Most marketers today recognize the importance of understanding the subscriber journey and personalizing user experiences. But to fully understand a customer, digital publishers must look beyond the content a person has consumed and start building a bigger picture. Doing so will not only meet ever-advancing customer expectations, but it will also help turn regular subscribers into raving fans.
To do that, it’s crucial to not only track what content a user reads, but also the devices on which they consume that content. Without this, your customer view is incomplete.
Device tracking becomes especially important with today’s increasingly complex subscriber journeys. It’s possible for users to access your content on a desktop, smartphone, and tablet, on any given day. Understanding how to connect all of these occurrences to the same user to map out accurate preferences and behaviors is crucial to ensuring the success of personalization.
This is where cross device tracking comes in.
What is cross-device tracking?
Cross-device tracking is the ability to track a user through all their interactions with your content. If a user logs in on multiple devices, cross-device tracking enables you to analyze their activity across those devices and gain a complete picture of where they are and what they’re looking at.

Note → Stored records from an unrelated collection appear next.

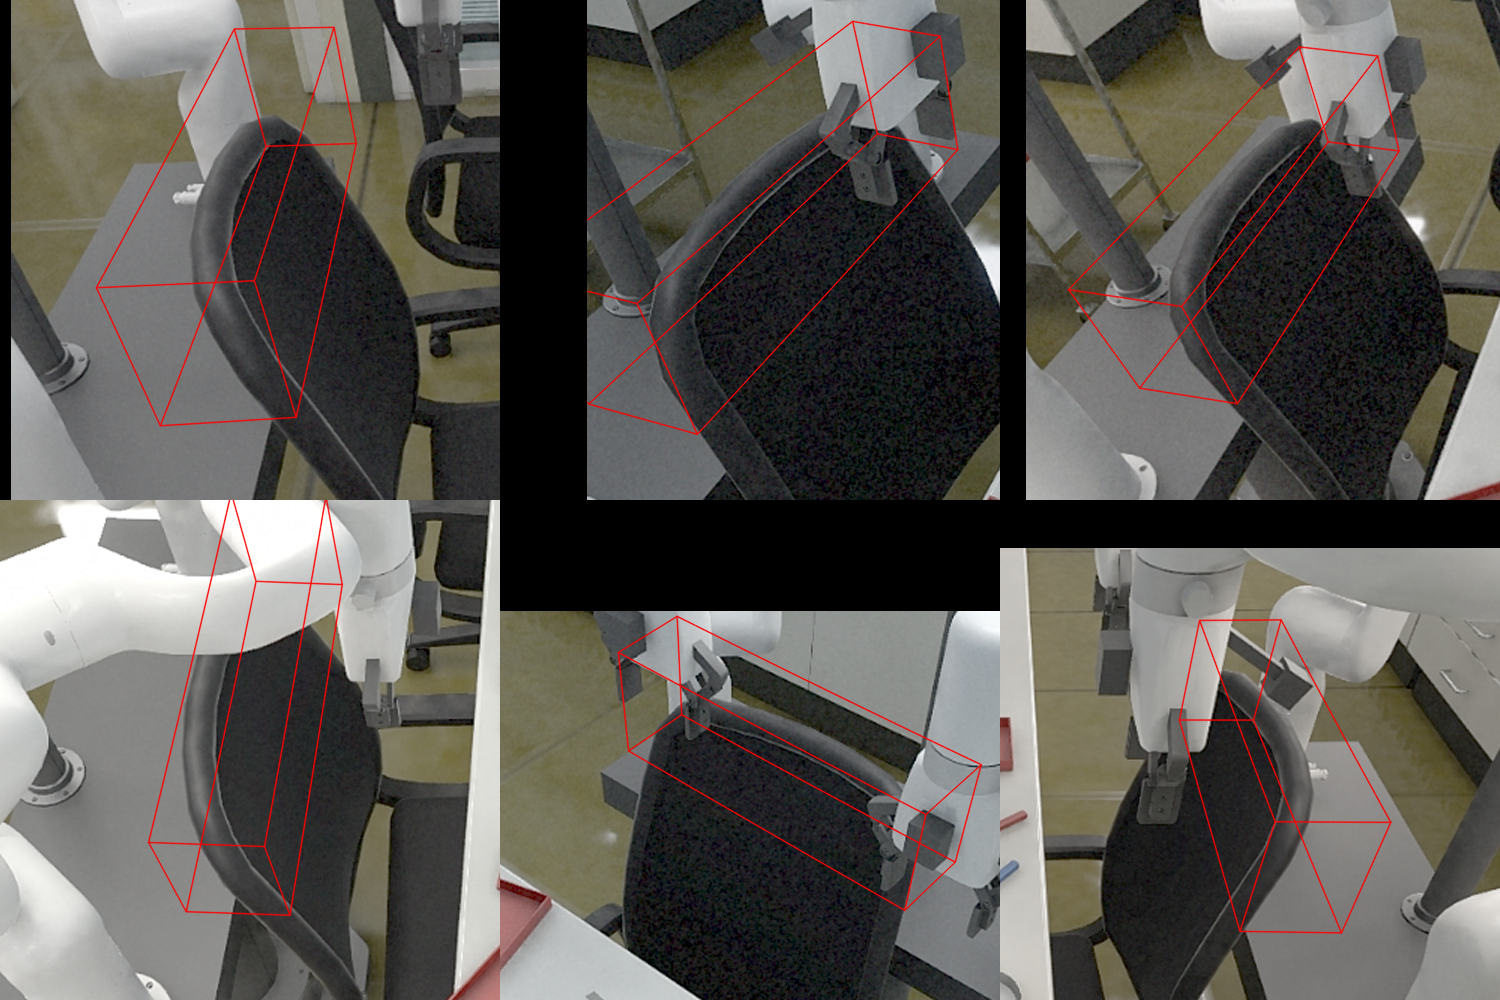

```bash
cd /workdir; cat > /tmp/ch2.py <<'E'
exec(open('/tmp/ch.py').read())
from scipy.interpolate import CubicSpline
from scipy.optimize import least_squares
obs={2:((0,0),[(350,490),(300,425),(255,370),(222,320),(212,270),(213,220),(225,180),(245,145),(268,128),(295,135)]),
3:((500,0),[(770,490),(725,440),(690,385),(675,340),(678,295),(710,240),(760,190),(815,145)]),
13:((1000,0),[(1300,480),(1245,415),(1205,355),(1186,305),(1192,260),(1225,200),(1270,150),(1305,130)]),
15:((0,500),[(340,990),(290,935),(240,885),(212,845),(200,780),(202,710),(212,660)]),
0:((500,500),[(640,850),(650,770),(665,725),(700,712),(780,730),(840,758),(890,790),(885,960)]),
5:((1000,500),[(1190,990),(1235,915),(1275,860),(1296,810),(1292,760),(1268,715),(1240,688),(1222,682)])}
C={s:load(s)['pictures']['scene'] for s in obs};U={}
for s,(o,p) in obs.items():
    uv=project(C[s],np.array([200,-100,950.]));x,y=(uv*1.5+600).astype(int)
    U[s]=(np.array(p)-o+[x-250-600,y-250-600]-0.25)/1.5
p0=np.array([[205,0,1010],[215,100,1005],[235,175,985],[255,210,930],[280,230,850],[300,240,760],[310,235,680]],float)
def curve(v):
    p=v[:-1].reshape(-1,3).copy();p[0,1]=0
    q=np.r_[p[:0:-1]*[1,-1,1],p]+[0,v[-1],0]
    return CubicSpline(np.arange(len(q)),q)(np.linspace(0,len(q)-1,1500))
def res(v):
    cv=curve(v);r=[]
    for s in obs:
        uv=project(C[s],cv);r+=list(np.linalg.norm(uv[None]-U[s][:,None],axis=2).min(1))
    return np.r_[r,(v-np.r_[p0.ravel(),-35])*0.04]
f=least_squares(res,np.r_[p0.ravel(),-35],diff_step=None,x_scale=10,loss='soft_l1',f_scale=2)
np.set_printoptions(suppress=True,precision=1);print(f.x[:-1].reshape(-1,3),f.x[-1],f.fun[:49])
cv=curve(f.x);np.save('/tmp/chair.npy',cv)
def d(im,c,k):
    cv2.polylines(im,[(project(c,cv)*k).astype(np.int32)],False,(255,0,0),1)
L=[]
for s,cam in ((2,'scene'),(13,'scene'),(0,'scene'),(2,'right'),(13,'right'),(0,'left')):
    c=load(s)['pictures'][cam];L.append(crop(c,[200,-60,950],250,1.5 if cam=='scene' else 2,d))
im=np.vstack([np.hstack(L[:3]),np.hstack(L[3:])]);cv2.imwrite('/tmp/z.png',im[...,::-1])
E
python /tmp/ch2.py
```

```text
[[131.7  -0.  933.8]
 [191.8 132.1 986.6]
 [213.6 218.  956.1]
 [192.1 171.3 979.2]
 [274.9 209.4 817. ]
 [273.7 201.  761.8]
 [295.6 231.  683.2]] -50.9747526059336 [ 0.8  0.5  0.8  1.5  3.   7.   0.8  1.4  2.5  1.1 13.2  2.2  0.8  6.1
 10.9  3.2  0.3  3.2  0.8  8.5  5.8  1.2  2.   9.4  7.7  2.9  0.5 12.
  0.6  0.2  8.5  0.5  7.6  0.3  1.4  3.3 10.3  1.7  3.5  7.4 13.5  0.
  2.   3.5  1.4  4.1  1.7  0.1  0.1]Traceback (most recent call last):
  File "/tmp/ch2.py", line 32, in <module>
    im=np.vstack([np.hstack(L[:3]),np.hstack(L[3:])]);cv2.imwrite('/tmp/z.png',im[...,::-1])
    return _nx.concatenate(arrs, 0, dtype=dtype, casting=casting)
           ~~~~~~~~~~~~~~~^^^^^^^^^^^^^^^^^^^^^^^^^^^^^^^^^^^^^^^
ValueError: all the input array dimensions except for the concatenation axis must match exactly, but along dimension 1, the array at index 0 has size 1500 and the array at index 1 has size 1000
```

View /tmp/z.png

Doing so enables you to then serve specific, relevant and targeted content (or offers) to them across their different devices, creating truly personalized experiences at all touchpoints. Cross-device tracking helps identify behavior data you would otherwise miss out on, as well as tell you which channels are most successful in converting registered readers into paid subscribers.
For example, behavior data might suggest that a user reads sports content via your mobile app on their daily commute. With this knowledge, marketing efforts can be made to recommend new sports articles at this time, or show short, mobile-friendly content to fit the commute and keep the reader coming back for more. The more real-time the data and insights are, the more agile your business can be in focusing marketing efforts.
Why is cross-device tracking so important?
An overwhelming 84% of U.S. households own at least one smartphone. And, with more than half of all web traffic coming from mobile sources, it is essential to see how your readers interact with your content when not on a desktop. By doing so, digital publishers will create more customer satisfaction in the process by providing readers with tailored content and experiences, like greeting customers by name or presenting them with relevant advertisements as they switch from one device to the next.
According to Salesforce, 66% of customers now expect this level of personalization, and 52% expect offers to always be personalized.
Deterministic tracking
In June 2020, Apple announced a significant shift in the way the Identifier for Advertisers (IDFA) may be used and obtained for tracking users on other devices, sending the whole mobile ecosystem into a frenzy. The new App Tracking Transparency (ATT) framework, which went into effect in 2021, requires app publishers to obtain an explicit opt-in from consumers before using their data to track their activity. As of February 2022, opt-in rates were just 25% globally — and even lower in the U.S. This leaves publishers with limited tracking options moving forward.
Tom Phillips, President at Section4, says there are now two routes to cross-device tracking — “deterministic” and “probabilistic.” While ATT made deterministic tracking tougher, it is still possible when publishers and platforms ask their users to sign in to their websites and apps on every device they use. This allows for easy and exact tracking.
Probabilistic tracking
On the other hand, probabilistic cross-device tracking is an inexact science in which third-party companies collect data and employ statistical models to predict who is using which device. The problem with probabilistic tracking is that the accuracy can vary from around 60% to 90%.
Therefore, the best route to follow is deterministic tracking. The easiest way to implement it on content sites is to push readers to register for an account they can then use across multiple devices. To optimize it, you’ll need to encourage readers to login every time they interact with your content. As a result, you can attribute the right actions to the right user profile without relying on any guesswork. Getting people to log-in means you can track their in-app behavior, even in the absence of device IDs.
To make this easier on your readers, it helps to include something like a “Remember me” option in your login form, or the ability to sign in with a face ID to remove friction and help users stay logged in without frustration.
Thinking long term
Many digital publishers opt for metered or dynamic paywalls and registration walls to encourage user login creation. Registration walls like these work by limiting the amount of free content available to anonymous readers and encouraging them to sign up if they want to read on.
Subscription experience platforms offer a quick and effective way to set up these registration walls and paywalls across all of your sites and collate customer data with ease. However, it’s important to remember that if you choose to go down the route of selecting a technology provider like this, one size won’t fit all.
More devices are likely to have access to the internet in the future, and the introduction of 5G could make these new devices the preferred medium for readers. For that reason, when looking at solutions to help with cross-device tracking, it’s essential to think long term about what tech you’ll need to integrate with and how that may change in the future.
Today’s customers expect personalization of content and ad experiences across devices. Therefore, it is essential to use platforms that allow you to future proof your content. These solutions must prioritize cross-device tracking to allow you to provide an optimal experience for your audiences and marketing partners.